PostPosted: Sat Mar 22, 2008 5:46 am
I've been working on improving my art of late and my current hump is colour. I tend towards mid saturation with odd mixes of hue. I've been reading up alot of colour theory and one thing that seems to stand out to me is that most art schools teach traditional sliding scale shading. In that, if you wnat a shadow add black. Want a light add white. I've not found almost anything on hue shifting unless it's a rant from Helm, Adarias complaining about his art professor, or a vague referance to it potentially improoving interest, coheasion and the totality of an image.

I understand the basic principle of dark colours tend towards cool colours whilst light tends towards warm. It's all based on their greyscale index values and such. But what i need to know is how to know how deep to go in either direction. Atleast as a newbie, i know it can be taken to extremes beautifully (pretty much anything by Helm)! Or exicuted with masterful subtlty. But whenever i try to construct my ramp i end up with clashing colours, it not looking right, or looking "artifical" and not in a good way. neutral

So i ask humbly for an explanation on pallet picking in relation to hue shifting, how to do it with coheasion and how each of you pulls it off.
 
PostPosted: Sun Mar 23, 2008 5:10 am
Well, there are three really great tutorials that we have here that really do a good job of looking at the separate ways that color/light work together and how to understand and use them together.

This one talks about different things to look for and different things that happen with light and color to different surfaces.

I got some great advice from people here about picking colours for digital painting.
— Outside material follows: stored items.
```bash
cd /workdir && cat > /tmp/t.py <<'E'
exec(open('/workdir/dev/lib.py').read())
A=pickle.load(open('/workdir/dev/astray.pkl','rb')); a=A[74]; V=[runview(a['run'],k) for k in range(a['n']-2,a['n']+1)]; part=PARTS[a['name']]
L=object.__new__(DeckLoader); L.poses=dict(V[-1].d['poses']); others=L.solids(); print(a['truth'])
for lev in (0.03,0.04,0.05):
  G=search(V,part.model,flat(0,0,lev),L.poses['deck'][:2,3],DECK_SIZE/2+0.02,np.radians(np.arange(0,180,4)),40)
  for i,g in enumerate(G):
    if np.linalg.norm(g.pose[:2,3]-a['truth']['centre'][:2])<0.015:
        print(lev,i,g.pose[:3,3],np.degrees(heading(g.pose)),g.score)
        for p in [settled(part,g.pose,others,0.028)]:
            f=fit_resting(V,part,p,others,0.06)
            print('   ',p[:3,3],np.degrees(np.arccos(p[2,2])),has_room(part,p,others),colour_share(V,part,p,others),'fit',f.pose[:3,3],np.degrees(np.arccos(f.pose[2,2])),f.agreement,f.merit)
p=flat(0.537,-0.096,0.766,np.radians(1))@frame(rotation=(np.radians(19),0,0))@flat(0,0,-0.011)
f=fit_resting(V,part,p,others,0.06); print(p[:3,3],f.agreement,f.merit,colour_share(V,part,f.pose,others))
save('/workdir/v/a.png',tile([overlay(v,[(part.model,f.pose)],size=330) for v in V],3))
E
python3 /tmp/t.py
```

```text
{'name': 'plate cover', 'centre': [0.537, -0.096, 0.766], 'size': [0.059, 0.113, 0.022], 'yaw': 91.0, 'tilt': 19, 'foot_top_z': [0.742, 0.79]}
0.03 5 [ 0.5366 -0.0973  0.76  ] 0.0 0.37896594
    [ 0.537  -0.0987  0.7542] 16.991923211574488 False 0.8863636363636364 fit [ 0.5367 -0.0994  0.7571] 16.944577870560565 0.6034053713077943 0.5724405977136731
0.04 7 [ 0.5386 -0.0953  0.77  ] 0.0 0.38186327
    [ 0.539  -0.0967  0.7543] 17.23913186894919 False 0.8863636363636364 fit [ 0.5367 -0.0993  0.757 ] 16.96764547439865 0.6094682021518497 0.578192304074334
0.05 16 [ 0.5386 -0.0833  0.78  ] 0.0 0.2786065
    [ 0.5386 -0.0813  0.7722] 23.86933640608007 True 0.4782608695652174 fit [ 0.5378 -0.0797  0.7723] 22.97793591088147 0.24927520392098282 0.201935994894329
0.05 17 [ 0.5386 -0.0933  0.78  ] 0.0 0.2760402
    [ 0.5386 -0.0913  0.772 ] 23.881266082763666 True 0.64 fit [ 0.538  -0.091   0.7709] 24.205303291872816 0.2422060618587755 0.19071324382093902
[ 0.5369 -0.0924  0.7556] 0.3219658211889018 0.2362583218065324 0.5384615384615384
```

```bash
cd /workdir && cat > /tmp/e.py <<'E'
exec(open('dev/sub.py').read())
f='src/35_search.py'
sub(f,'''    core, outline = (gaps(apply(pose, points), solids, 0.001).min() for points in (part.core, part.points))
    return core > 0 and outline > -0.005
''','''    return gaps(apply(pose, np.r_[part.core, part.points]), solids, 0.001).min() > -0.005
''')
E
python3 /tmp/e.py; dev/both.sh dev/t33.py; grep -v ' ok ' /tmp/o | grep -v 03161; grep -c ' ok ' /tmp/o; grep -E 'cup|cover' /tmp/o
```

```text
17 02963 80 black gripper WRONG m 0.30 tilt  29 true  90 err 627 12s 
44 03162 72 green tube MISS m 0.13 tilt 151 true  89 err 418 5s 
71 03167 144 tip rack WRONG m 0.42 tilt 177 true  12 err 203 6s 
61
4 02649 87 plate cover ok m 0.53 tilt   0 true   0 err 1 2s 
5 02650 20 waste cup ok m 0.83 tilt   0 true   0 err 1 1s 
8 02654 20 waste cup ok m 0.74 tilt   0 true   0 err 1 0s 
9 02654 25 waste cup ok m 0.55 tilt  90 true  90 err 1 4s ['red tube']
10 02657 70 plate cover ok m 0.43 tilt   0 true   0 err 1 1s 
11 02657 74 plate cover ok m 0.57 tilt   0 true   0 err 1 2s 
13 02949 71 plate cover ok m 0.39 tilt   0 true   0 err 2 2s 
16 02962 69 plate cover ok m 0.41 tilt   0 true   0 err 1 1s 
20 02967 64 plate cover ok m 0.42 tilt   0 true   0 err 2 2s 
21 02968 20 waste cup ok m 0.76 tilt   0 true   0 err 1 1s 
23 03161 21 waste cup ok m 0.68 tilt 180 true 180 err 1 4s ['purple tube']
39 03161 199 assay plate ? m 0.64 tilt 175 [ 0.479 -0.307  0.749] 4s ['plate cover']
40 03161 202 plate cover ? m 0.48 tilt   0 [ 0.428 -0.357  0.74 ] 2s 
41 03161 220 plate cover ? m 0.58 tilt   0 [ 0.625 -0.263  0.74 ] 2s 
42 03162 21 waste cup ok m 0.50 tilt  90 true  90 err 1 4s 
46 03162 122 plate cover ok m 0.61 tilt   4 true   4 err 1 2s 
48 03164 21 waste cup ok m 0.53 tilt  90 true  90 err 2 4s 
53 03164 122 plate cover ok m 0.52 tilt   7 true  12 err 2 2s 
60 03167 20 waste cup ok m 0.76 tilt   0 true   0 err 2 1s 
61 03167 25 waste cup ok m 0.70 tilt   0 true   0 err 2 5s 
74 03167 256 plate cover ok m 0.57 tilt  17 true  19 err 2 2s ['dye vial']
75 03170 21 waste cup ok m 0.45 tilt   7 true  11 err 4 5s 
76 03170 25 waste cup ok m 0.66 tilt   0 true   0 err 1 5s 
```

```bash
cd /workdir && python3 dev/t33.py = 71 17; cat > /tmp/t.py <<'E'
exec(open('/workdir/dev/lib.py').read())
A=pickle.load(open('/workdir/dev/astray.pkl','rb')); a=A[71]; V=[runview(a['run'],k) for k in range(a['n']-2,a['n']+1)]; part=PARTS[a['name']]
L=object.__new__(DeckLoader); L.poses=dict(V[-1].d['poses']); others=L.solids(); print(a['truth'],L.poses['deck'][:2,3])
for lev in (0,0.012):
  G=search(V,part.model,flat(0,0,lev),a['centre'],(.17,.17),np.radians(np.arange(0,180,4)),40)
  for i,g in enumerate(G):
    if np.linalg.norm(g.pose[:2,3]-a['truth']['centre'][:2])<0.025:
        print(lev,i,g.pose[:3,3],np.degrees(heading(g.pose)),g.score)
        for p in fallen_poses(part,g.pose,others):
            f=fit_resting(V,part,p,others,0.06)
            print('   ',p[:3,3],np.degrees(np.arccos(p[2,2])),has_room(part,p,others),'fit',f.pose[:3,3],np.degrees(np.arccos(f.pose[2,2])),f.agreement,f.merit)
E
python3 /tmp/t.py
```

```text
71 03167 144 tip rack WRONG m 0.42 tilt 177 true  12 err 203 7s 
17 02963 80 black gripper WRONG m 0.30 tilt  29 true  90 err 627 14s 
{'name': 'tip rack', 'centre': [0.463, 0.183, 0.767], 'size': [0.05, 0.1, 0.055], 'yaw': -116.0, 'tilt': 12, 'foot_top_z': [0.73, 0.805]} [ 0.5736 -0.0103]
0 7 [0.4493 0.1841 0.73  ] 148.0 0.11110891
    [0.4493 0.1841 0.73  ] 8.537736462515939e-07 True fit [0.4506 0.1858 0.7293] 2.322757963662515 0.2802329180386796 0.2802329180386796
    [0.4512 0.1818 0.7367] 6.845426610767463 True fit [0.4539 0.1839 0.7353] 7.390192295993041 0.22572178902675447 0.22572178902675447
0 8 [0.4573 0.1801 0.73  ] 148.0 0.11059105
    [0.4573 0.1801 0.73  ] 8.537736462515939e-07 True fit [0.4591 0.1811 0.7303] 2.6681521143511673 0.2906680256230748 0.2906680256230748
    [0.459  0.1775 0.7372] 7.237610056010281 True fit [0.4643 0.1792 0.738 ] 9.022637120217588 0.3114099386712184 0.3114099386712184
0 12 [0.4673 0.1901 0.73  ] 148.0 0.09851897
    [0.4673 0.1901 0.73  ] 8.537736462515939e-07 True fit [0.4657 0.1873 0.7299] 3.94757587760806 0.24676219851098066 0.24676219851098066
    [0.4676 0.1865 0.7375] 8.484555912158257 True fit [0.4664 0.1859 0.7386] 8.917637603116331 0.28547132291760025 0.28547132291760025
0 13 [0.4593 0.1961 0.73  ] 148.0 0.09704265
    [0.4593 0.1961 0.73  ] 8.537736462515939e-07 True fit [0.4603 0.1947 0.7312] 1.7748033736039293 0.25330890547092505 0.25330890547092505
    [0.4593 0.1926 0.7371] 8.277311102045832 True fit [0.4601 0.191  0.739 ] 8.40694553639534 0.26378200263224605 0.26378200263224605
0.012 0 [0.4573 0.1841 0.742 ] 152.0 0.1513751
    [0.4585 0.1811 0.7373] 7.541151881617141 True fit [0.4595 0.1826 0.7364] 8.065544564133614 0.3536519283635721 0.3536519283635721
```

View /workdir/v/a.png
I've been told to mix my colours on the pallet the way I would paint and then use the color picker. To mix, set a low opacity and just paint one color over the other til you have what you want. start with a very desaturated color and work your way up. (I have problems with making my colours too saturated myself.)
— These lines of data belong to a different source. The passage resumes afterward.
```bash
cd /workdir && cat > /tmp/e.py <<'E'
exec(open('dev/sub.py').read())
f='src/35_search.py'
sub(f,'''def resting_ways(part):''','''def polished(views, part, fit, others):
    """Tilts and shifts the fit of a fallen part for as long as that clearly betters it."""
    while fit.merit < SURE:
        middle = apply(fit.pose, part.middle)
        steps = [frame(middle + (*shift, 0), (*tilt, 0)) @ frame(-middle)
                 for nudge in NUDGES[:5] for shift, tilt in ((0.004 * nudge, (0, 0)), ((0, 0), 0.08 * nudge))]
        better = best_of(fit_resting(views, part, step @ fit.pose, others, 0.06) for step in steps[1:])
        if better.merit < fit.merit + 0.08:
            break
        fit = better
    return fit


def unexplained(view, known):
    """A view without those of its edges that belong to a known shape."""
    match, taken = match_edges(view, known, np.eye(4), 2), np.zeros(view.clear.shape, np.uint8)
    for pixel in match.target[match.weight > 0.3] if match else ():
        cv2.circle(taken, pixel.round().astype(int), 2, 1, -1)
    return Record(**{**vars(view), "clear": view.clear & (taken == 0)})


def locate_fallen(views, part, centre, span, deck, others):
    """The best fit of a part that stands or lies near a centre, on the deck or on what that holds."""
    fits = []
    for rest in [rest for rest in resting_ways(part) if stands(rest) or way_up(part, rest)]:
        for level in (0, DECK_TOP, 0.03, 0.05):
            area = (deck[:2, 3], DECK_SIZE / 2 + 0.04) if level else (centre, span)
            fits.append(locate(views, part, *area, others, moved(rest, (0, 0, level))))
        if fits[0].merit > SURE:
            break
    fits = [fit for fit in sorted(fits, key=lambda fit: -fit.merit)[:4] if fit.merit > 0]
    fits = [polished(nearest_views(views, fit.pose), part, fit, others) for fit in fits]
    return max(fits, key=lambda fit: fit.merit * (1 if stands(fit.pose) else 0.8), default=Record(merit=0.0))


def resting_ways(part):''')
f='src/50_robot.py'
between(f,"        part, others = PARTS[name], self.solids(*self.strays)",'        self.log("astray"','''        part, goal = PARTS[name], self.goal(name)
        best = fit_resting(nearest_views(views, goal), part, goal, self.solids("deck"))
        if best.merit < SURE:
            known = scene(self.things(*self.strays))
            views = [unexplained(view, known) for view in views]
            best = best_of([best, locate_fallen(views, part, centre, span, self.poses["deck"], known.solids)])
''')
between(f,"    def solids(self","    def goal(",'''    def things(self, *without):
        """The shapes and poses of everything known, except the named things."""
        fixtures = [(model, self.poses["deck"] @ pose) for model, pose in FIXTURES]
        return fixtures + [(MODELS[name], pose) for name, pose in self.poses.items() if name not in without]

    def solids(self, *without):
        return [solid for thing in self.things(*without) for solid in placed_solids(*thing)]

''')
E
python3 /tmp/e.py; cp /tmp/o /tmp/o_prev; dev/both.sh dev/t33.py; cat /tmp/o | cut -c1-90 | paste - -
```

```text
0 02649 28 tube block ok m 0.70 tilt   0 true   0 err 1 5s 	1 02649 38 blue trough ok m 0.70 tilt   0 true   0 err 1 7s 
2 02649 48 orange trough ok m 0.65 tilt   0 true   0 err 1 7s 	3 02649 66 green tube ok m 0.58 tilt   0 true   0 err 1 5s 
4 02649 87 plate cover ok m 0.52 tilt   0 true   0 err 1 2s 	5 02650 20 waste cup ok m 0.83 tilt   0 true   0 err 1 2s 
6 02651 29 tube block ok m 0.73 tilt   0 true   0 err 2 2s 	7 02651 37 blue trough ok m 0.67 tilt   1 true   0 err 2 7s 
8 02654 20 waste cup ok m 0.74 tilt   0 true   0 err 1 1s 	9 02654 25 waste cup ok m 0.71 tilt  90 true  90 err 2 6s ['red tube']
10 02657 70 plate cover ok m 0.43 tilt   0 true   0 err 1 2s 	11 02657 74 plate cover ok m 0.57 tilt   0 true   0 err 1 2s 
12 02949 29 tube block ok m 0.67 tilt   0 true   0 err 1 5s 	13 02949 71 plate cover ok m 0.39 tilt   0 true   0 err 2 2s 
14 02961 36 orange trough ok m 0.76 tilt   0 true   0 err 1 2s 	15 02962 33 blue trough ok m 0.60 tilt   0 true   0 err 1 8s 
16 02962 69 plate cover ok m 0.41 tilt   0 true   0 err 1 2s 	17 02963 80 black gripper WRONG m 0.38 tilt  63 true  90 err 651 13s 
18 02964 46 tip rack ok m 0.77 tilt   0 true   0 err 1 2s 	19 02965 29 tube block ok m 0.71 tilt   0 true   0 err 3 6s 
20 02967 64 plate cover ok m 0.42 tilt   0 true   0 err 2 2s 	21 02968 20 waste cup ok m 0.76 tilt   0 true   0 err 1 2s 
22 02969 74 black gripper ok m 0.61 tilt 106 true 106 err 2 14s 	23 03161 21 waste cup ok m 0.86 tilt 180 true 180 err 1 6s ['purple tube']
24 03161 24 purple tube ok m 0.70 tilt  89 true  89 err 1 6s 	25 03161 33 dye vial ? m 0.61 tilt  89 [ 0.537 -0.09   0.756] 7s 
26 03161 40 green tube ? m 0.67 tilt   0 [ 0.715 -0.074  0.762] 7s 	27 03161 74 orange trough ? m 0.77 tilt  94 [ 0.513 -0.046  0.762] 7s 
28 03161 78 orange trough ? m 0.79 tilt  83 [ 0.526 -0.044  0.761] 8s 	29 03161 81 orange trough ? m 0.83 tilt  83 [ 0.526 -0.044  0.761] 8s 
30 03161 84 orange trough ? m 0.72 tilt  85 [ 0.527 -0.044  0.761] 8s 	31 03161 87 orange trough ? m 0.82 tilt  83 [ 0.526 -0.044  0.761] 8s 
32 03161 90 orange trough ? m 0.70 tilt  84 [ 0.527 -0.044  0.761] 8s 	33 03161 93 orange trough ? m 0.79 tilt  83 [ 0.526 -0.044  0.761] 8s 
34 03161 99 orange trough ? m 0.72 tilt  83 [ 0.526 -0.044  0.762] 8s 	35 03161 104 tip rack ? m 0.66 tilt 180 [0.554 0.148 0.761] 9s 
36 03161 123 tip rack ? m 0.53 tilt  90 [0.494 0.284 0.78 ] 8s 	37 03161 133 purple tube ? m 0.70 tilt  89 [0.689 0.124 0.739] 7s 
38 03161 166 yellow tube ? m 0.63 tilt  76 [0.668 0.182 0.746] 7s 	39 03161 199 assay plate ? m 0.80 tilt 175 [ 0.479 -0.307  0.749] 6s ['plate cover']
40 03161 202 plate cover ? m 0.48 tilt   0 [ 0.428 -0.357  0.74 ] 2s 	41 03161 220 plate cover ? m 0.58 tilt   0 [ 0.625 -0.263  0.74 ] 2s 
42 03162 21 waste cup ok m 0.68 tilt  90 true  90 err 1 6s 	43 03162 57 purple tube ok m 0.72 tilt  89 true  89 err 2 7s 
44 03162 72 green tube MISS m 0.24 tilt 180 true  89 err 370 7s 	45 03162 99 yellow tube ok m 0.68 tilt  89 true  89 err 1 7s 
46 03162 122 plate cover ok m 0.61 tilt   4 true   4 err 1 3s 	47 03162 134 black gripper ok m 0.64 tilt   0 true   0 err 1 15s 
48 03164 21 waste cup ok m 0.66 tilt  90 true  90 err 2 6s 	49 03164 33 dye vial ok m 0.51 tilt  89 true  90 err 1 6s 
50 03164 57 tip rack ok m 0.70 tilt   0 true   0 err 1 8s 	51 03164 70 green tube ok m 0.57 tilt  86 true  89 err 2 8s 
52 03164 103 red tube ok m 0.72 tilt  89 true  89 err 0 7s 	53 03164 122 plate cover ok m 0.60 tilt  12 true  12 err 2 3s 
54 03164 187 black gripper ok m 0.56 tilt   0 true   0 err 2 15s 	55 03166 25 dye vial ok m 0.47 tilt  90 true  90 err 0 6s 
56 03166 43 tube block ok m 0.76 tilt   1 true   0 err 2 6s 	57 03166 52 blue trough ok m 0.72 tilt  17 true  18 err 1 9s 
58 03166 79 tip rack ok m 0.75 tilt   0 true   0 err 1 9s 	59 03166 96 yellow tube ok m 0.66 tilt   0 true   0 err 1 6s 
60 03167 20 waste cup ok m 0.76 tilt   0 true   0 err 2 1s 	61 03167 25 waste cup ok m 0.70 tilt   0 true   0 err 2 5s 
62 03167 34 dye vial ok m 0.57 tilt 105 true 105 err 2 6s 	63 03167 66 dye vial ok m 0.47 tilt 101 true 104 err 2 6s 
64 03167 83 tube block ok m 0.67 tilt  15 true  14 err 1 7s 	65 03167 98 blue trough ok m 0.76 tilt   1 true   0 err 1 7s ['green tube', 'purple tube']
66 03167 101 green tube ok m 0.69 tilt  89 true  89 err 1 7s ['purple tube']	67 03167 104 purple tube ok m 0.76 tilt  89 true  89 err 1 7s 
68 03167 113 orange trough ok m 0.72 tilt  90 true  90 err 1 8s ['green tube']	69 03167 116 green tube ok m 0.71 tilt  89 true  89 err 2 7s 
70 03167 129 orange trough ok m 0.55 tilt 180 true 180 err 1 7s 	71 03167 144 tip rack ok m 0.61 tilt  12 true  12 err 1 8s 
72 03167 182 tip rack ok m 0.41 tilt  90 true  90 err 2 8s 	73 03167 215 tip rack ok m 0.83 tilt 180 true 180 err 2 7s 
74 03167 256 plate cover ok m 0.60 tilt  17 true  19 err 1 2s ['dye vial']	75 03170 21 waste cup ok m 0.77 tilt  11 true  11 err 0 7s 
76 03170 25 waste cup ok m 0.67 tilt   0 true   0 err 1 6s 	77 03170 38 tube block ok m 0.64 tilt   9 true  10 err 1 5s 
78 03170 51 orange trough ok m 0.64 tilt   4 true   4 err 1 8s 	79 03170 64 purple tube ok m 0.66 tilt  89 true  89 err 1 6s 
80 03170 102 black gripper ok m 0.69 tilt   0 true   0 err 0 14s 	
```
The color chooser tool doesn't really give you the option to warm or cool a color with it. Just to shift the hue, or the saturation. (If you use the CMYK or RGB. If you're going to print, you should use the CMYK.) In photoshop if that's what you're using, there are also other letters. You can numerically change the H (hue) S (Saturation - to grey) B (Brightness - to black). There's also an L a and b. I'm not exactly sure what they do, but you can play with them. Also, when I get a colour I want, and use the color picker, I can save a swatch or write down the hex value (that letter and number combination under the RBG values) and punch that back in when I need it.  

Errol McGillivray
Captain


heyy13

PostPosted: Sun Mar 23, 2008 2:45 pm
Sorry but that advice is almost useless to me, (yours, not the tutorial which is verry interesting and has hilighted some interesting things that i apply in certain situations but not in others and it's pointing out other places i should be doing it and a more developed tecnique.) because i mostly want this knowledge for my pixeling on ms paint and manual colour pick from the sliding view. ;D

But thanks for trying. I know how to make colours more "cool" or "warm" from identifying with their values, i don't need an automated tool to do it for me and i'm not asking for one. I'm more interested in how people determin the shift though your go with what feels right approached would be nice if it wasn't completely unrealistic in my mediumn. ;D It's pretty much how i go about it when i'm painting (with real paint, not cg) but because it's painted irl and not on a computer i can't colour pick and analize the mathamatical relationship of the ramp i choose by feel in order to translate that into a more structured approach for my pixeling. Which is what i'm currently investigating.

I should have been more explanitive in my first post. : ) Thanks for the link, i'm reading it right now.
 
PostPosted: Mon Jun 09, 2008 11:48 pm
Were you talking about the use of Complementary colors? As if, you can darken and light one color by using it's complementary? As for shading and such with color. If you observe real life material, it isn't simply black added to it's base color, but rather a darker hue, plus a tinge of blue for shade, or orange for highlights. The reason for this is because light acts like a wave and can reflect. Therefore, color can also reflect off of the other color, resulting in the slight tinge of either blue, or orange.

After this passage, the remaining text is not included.